Here we have now all these other issues with the debt ceiling coming
up and all of these other things. Let's have the fight, win the
political argument, win the political battle. Take it back to the
people in 2014 and 2016 if that's ultimately what you want to do. As I
said, you have every right to do that. This is a democracy. The
political system will allow for it.
So I just want my constituents to know, you know, I don't think we
should get into a position of necessarily picking what parts of the
government should open and not open. Open it up.
The other point is, the Democrats, for the number we want to open it
up at, we wanted a much higher number. There's been too many cuts, in
our estimation, for some of these essential
[[Page H6218]]
programs that are long-term investments for our country. So we already
compromised, because our number was $1.58 trillion, or something like
that, and the Republican number was $986 billion. And the President
said we'll take that number, so we already compromised.
If you go out and want to buy a car and someone makes an offer for
$10,000 and you say, ``No, I'll give you 9 for it,'' and they say,
``Okay, we'll take it for 9,'' that was a compromise. That's what
happened here.
But still, to be clear to my constituents, every bill that has come
off this floor didn't just say we're going to extend funding for the
government. It said we're going to extend funding for the government
and we want to repeal ObamaCare, we want to repeal the Affordable Care
Act, and we want to delay it for a year. That is an issue that has been
argued. We can continue to do it, but let's do it through the normal
political process.
Let's get NIH back up and running, Centers for Disease Control, Food
Safety. All of these things can be funded with a total package.

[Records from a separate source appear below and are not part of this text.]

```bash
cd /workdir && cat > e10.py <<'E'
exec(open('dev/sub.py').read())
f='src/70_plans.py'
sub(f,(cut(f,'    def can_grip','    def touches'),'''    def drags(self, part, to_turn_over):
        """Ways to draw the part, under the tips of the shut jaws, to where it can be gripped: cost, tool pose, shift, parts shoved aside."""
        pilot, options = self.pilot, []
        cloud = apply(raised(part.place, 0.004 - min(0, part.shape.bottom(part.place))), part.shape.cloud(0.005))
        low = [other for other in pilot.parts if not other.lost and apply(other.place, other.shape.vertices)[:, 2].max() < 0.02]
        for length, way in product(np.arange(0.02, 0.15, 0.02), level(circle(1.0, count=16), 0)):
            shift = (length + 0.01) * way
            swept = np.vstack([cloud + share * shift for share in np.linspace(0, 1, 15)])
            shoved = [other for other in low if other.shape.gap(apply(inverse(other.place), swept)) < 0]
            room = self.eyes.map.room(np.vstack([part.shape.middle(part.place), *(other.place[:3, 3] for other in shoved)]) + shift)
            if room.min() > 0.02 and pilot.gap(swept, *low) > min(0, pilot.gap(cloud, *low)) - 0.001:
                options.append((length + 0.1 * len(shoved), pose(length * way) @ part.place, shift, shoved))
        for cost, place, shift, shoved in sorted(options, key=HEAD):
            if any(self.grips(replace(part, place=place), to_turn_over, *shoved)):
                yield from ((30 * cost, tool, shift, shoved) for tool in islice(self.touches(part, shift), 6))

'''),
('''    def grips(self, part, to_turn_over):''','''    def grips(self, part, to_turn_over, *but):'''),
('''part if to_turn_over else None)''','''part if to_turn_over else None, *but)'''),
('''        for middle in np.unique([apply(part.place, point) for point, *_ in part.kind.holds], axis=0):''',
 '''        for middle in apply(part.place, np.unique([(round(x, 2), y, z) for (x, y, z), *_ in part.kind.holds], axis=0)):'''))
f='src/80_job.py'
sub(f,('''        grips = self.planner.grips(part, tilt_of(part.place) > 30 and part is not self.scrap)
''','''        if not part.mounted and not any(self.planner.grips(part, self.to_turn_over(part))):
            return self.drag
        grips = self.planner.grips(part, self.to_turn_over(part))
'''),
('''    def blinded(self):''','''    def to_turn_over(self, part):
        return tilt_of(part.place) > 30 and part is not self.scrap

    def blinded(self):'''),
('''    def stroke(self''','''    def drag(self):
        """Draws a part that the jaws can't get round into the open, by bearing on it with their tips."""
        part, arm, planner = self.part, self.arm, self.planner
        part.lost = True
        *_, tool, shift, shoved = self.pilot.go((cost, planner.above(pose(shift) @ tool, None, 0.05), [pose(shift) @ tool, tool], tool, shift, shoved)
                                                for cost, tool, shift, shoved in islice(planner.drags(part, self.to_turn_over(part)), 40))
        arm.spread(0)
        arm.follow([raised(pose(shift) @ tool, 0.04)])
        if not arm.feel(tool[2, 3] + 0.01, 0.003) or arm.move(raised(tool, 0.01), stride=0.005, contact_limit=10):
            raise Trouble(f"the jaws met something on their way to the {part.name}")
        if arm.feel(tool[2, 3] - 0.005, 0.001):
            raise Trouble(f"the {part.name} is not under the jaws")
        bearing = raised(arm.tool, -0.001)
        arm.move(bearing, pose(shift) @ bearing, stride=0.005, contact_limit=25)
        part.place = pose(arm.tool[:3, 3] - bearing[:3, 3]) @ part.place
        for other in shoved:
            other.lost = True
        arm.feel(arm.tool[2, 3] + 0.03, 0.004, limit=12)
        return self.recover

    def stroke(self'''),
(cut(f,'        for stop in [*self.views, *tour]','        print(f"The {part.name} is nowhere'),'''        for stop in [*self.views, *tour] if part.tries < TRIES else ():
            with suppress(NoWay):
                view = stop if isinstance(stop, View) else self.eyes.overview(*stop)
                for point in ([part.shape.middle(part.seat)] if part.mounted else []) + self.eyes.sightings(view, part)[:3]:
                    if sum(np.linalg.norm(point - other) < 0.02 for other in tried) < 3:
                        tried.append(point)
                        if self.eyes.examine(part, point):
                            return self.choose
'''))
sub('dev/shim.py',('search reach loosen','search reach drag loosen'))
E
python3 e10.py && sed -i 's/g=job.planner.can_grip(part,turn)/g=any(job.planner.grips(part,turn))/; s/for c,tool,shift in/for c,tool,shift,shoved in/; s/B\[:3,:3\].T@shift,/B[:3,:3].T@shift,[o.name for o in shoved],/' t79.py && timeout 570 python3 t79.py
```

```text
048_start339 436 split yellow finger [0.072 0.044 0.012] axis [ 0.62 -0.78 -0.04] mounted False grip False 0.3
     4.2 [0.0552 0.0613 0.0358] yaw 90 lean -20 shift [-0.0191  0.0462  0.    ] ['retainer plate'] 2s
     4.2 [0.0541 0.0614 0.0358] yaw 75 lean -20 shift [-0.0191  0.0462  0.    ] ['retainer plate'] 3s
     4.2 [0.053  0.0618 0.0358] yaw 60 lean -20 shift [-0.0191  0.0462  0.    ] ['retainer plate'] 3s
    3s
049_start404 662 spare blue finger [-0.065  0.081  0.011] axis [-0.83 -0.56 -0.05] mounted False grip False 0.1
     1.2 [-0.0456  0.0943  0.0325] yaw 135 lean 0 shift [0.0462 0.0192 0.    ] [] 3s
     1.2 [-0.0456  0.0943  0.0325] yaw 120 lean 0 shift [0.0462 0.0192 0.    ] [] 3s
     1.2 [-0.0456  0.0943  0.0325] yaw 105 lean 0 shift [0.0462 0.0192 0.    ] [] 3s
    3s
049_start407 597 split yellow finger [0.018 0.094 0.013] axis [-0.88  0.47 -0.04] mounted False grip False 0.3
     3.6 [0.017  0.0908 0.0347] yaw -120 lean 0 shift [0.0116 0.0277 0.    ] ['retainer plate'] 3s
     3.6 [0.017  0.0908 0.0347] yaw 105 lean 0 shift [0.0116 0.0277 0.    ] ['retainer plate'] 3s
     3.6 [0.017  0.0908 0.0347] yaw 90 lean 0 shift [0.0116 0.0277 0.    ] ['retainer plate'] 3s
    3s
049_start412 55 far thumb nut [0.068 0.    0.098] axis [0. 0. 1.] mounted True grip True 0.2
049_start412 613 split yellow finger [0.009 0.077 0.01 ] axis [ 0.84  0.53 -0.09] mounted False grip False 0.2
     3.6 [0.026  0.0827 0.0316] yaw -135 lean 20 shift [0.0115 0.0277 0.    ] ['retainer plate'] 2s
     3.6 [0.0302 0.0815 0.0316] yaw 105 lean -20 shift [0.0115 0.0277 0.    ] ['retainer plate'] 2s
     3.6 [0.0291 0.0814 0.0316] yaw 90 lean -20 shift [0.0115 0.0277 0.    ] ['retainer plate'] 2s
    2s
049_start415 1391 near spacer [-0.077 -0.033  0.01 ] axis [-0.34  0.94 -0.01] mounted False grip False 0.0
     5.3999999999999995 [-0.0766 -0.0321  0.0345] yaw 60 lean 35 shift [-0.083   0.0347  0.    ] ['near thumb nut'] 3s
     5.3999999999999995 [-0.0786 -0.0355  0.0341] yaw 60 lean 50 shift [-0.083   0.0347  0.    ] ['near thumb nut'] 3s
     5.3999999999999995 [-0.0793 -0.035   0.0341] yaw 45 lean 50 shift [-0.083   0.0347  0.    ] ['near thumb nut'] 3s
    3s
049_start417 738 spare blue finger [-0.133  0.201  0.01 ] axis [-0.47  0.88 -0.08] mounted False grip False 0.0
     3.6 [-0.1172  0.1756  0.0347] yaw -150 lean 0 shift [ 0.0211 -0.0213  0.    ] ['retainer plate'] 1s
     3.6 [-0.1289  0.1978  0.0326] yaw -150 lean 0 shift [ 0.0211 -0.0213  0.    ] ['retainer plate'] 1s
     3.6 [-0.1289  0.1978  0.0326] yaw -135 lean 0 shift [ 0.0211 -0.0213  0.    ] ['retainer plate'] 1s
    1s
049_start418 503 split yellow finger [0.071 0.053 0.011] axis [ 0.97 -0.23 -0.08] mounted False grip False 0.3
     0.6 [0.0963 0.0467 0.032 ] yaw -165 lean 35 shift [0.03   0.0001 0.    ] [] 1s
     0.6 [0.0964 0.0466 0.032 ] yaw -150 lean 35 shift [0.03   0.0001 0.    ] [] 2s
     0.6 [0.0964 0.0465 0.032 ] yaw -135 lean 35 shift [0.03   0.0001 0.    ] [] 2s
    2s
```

If Speaker Boehner brought a bill to the floor, a clean continuing
resolution that funded the government without any of this extraneous
stuff, it would pass with Democrats and Republicans. The Senate would
agree to it, the President would sign it, and the doors would open back
up.
Lastly, let me say--because my friends have come up on the other side
and said, well, we want to fund NIH because there's pediatric cancer
patients there that need help, and I say of course we want to do that.
But we want every family in America to have insurance if their child
gets cancer. We want every citizen to have access. And the Affordable
Care Act has done that for millions and millions of people. It got rid
of preexisting conditions. It has taken the insurance companies out of
the doctor/patient relationship.
Before, if you were a child or you had cancer, you could hit your
lifetime limit on your insurance policy and then you were screwed. You
couldn't get insurance because you hit your lifetime limit in just a
year or two. The Affordable Care Act removed that cap and it allows
those investments to be made and allows that person to be able to get
their health care.
These are commonsense things. So I wanted to communicate that to my
constituents.
Mr. Speaker, I want to say thank you. We are here also to recognize
National Manufacturing Day tomorrow. I want to thank Congressman Reed,
who is the cochair of the House Manufacturing Caucus, for his
leadership on establishing more of these innovation centers, along with
Congressman Kennedy and all of our speakers here tonight.
Mr. Speaker, I yield back the balance of my time.